Lesson 23

Canonical URLs (Plain-English Explanation)

What you’ll learn

By the end of this lesson, you’ll understand:

What a canonical URL is
Why canonical URLs exist
When you need to worry about them — and when you don’t

What a canonical URL is

A canonical URL tells search engines:

“This is the main version of this page.”

It’s used when:

  • Multiple URLs show very similar content
  • You want to avoid confusion about which version should rank

Canonical URLs help search engines choose the correct page, not penalise duplicates.

Why canonical URLs matter

Without canonicals, search engines may:

  • Split signals across similar pages
  • Index the “wrong” version
  • Treat pages as duplicates unintentionally

Canonicals help consolidate understanding.

Common situations where canonicals are used

Canonical URLs are often relevant when:

  • The same content appears under multiple URLs
  • Pages can be accessed with tracking parameters
  • Filtered views generate multiple URLs
  • CMSs create alternative paths to the same content

In many modern CMSs, canonical URLs are handled automatically.
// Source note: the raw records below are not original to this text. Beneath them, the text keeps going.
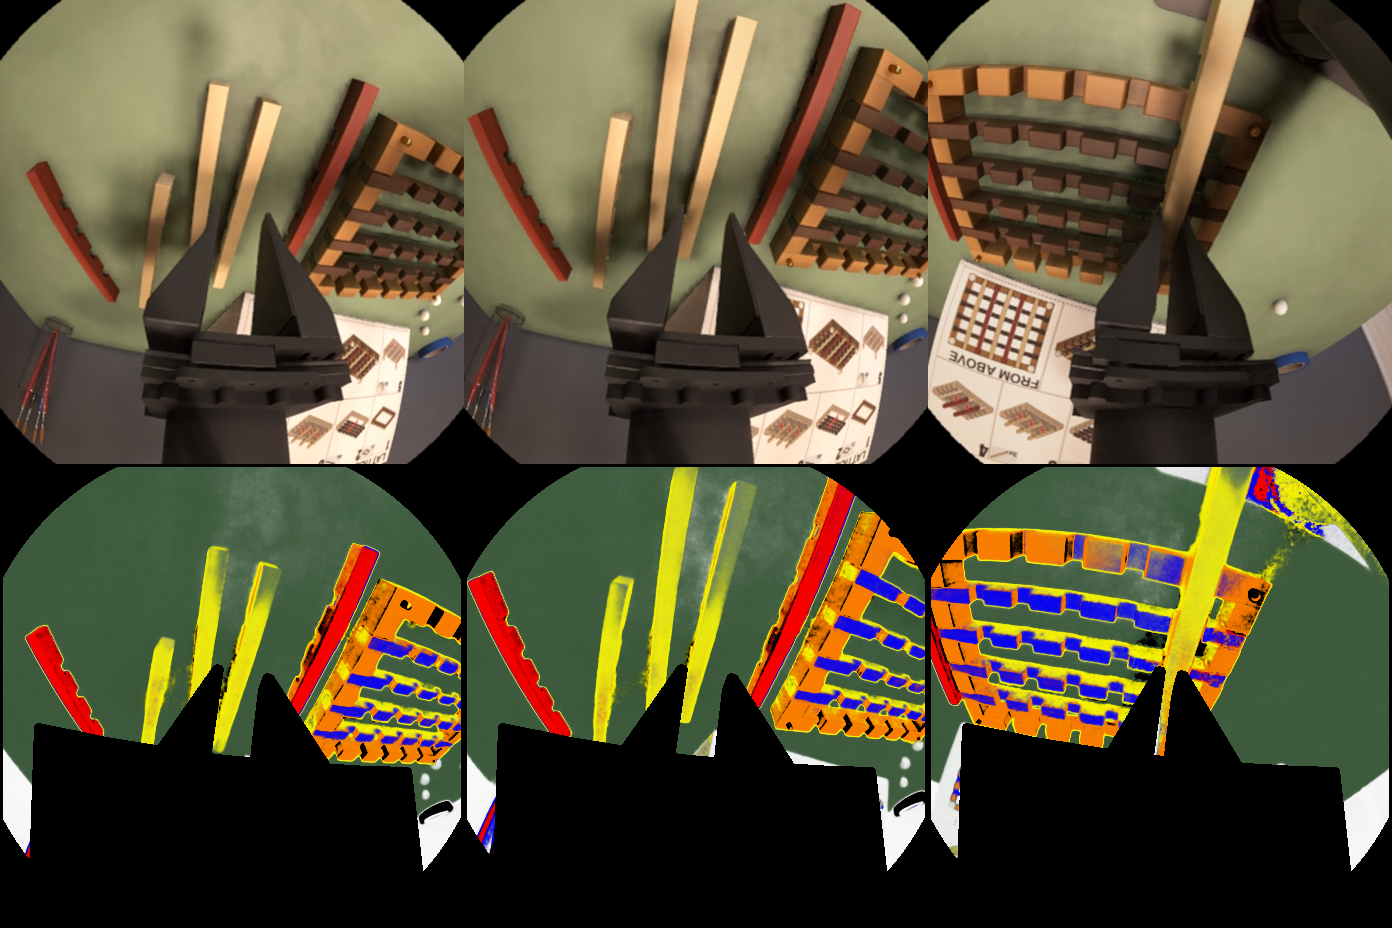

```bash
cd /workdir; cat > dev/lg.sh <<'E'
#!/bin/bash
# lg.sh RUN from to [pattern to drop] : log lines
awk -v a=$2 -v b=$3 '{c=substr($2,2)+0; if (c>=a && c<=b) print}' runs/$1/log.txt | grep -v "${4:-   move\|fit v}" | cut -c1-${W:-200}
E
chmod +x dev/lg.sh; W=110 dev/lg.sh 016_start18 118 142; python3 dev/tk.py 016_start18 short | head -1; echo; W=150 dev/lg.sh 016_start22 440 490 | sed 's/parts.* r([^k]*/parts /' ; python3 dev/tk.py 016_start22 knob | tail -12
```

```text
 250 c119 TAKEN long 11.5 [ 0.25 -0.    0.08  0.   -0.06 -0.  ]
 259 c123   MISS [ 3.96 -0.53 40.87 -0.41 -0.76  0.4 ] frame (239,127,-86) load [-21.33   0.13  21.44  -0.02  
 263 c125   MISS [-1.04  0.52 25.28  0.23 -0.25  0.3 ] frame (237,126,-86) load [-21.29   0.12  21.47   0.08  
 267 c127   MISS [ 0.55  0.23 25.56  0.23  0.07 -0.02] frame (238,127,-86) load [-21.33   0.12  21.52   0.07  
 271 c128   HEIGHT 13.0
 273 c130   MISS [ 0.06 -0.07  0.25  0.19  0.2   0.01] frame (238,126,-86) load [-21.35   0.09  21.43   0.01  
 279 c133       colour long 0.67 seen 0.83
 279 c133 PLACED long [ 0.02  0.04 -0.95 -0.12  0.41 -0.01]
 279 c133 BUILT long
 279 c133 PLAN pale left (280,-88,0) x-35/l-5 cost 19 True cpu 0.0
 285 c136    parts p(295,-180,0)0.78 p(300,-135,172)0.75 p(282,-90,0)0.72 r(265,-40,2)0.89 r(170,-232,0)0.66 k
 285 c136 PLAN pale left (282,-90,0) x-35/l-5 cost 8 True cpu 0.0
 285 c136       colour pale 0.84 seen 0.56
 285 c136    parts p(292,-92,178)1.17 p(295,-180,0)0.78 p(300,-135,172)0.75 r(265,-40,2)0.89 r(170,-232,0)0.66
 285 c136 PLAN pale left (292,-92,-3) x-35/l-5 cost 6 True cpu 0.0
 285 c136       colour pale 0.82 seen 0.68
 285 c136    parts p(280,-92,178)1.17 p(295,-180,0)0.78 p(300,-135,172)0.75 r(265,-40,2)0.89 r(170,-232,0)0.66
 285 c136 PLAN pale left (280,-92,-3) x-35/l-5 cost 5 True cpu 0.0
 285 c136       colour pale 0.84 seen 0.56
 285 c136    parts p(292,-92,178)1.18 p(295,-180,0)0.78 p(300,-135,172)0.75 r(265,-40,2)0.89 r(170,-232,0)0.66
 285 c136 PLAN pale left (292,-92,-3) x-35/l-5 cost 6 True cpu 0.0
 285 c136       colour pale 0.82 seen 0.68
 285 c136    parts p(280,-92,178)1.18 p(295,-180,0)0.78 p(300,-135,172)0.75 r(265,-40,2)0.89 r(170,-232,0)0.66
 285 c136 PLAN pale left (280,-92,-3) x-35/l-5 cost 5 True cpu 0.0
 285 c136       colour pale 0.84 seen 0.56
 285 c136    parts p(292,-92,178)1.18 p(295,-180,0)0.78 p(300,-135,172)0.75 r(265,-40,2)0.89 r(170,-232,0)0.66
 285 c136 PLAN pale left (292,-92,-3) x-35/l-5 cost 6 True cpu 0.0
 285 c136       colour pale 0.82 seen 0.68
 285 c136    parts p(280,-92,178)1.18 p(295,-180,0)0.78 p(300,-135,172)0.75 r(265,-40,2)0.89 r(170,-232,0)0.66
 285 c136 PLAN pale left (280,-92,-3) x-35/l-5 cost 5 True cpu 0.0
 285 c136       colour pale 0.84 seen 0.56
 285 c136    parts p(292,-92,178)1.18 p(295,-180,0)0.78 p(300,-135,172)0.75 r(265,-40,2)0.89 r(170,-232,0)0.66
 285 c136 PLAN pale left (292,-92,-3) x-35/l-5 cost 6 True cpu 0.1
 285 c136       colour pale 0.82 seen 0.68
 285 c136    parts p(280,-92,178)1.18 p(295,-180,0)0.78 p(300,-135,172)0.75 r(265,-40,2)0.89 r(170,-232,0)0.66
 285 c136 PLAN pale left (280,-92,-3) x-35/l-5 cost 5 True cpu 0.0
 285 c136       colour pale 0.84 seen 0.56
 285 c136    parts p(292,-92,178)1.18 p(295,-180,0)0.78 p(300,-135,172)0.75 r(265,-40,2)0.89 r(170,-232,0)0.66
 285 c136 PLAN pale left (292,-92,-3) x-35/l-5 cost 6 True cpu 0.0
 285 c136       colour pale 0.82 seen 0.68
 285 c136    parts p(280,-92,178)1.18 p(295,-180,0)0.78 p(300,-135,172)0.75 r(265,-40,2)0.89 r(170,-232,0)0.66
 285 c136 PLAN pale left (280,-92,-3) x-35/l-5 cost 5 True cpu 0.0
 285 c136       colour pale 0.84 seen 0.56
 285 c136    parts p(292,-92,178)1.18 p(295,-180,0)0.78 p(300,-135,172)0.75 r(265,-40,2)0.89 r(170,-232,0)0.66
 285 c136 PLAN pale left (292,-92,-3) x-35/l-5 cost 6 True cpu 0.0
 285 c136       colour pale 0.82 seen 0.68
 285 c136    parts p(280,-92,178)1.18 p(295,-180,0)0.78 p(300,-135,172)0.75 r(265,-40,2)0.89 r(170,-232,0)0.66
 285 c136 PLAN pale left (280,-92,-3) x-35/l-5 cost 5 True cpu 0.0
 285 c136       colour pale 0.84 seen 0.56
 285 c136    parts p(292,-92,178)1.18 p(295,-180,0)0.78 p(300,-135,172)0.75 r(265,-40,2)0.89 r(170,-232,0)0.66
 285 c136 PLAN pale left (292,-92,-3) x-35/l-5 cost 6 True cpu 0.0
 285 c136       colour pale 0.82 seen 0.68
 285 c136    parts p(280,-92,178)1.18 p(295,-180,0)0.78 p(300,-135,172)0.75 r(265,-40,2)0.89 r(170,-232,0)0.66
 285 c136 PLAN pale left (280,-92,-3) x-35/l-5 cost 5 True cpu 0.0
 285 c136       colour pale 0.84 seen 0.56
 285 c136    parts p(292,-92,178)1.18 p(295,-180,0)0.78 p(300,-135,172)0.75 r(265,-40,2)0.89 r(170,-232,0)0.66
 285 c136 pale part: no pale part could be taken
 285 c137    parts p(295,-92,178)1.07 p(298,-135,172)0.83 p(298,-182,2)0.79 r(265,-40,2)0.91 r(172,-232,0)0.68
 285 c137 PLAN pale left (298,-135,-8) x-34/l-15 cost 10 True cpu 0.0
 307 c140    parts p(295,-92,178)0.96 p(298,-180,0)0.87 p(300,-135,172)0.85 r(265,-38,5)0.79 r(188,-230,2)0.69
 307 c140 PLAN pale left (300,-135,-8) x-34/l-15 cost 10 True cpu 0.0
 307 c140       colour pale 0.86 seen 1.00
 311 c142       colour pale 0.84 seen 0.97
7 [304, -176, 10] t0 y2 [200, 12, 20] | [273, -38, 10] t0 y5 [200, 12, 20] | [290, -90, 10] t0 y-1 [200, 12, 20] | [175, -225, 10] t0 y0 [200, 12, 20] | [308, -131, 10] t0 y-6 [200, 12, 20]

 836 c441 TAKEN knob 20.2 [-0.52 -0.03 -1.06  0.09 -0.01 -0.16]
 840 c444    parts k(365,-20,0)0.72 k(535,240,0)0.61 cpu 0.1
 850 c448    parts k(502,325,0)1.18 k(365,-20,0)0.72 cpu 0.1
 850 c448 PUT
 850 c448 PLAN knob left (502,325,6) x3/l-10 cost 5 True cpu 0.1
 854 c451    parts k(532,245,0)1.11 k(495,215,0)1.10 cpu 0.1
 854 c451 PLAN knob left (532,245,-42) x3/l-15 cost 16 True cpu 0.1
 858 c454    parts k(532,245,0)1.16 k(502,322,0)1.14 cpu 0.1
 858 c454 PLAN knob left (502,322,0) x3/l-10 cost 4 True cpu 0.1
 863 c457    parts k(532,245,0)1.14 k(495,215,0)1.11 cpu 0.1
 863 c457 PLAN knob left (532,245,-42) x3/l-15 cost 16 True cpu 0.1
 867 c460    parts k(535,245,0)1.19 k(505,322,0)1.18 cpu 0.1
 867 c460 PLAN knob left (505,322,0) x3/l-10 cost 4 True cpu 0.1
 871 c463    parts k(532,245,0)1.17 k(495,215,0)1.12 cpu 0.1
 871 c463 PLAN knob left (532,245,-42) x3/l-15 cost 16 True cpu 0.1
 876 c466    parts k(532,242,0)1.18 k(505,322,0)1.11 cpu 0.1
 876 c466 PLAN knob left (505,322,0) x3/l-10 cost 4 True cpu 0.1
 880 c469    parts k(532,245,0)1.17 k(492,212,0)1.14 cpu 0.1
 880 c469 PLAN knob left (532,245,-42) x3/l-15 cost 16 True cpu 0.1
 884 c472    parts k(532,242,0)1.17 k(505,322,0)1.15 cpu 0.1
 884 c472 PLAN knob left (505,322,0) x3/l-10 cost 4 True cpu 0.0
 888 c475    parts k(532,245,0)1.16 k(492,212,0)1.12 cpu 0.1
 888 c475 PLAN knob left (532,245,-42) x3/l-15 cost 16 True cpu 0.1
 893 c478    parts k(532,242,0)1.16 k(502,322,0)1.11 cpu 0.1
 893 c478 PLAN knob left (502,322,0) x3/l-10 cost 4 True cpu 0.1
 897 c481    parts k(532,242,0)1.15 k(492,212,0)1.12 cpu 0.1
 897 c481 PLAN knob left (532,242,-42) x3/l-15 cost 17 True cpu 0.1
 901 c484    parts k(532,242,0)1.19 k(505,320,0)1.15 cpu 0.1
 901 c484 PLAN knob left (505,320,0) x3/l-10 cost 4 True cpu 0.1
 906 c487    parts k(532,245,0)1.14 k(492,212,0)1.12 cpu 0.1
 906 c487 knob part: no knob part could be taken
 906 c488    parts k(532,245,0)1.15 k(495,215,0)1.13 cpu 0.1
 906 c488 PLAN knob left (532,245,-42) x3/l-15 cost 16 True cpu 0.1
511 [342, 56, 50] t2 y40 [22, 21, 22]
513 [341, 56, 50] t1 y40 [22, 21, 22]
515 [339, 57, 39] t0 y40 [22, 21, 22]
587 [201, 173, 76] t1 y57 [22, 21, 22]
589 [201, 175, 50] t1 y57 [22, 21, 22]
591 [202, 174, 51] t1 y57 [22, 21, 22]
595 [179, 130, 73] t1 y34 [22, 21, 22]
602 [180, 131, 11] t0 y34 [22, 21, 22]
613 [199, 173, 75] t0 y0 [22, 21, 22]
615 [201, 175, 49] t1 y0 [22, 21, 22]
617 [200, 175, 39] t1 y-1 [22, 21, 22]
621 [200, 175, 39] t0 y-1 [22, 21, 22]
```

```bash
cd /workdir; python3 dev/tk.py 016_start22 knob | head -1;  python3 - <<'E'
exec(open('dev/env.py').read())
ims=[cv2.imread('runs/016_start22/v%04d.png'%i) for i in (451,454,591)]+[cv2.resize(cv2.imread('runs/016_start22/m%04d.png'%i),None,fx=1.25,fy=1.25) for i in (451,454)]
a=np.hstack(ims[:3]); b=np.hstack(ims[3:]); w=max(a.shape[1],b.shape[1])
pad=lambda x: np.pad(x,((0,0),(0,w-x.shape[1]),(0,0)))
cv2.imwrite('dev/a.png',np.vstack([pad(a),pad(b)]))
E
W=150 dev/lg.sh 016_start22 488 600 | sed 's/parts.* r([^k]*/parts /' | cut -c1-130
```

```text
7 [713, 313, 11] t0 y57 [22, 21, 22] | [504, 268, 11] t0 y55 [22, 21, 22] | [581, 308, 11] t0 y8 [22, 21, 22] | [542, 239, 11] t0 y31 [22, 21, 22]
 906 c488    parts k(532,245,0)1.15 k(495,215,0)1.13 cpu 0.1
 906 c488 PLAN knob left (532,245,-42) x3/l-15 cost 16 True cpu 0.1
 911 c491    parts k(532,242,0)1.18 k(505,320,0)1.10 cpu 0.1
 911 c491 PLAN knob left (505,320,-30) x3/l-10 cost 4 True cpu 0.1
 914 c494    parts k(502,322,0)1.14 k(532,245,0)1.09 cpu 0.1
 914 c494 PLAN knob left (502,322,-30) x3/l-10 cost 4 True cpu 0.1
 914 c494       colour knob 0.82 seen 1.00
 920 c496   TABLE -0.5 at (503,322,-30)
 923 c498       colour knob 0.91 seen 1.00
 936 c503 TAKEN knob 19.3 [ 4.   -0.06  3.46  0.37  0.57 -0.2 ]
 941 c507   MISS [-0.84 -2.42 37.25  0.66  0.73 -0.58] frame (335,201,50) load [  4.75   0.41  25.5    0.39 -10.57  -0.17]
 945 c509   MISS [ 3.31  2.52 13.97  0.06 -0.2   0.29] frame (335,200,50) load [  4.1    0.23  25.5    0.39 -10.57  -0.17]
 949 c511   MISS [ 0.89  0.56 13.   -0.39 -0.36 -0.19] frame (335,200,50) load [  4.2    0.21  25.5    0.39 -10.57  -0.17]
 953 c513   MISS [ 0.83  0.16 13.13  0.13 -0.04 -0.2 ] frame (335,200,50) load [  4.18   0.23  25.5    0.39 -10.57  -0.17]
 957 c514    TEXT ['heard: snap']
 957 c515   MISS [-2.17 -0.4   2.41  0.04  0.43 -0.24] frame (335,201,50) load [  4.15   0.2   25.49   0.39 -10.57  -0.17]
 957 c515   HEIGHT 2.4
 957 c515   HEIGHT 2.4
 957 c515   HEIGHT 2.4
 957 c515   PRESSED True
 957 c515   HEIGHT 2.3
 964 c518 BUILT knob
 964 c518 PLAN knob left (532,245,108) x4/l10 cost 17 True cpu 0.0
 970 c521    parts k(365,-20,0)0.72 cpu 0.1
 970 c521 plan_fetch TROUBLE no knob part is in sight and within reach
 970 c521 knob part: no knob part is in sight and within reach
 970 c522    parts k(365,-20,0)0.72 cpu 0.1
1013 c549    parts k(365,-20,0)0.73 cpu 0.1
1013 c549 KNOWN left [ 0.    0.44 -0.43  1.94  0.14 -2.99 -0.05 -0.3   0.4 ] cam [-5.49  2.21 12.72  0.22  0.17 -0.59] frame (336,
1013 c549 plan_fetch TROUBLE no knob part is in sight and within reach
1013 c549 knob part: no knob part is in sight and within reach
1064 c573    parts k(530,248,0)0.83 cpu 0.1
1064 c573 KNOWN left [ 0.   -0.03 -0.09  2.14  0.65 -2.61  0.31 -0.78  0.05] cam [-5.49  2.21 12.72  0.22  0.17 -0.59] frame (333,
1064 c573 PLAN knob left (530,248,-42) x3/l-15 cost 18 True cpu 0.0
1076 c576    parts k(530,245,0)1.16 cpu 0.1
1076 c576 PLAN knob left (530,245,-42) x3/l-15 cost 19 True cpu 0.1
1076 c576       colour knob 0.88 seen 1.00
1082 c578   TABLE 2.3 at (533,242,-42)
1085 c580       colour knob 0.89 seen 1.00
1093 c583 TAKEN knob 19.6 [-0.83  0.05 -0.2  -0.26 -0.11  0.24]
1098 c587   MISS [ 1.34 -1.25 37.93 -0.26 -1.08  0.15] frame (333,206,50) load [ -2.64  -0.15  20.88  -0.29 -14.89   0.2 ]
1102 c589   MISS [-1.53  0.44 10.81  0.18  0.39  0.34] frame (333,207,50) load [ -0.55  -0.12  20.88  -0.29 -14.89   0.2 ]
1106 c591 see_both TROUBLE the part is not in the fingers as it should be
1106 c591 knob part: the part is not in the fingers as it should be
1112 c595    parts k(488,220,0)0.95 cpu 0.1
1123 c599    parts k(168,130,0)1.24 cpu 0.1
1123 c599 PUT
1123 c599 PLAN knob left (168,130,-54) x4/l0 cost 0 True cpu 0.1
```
When you probably don’t need to worry

As a site owner or editor, you usually don’t need to manually manage canonicals if:

  • Your CMS sets them automatically
  • You’re not creating duplicate pages intentionally
  • Each page has a clear, unique purpose

Over-managing canonicals can create more problems than it solves.

What not to do

Avoid:

  • Setting canonicals without understanding why
  • Pointing canonicals to unrelated pages
  • Using canonicals to “hide” poor content

Canonicals clarify relationships — they don’t fix weak pages.

A helpful mindset

Think of canonicals as:

A label saying “this is the original copy.”

If there’s only one copy, the label usually isn’t needed.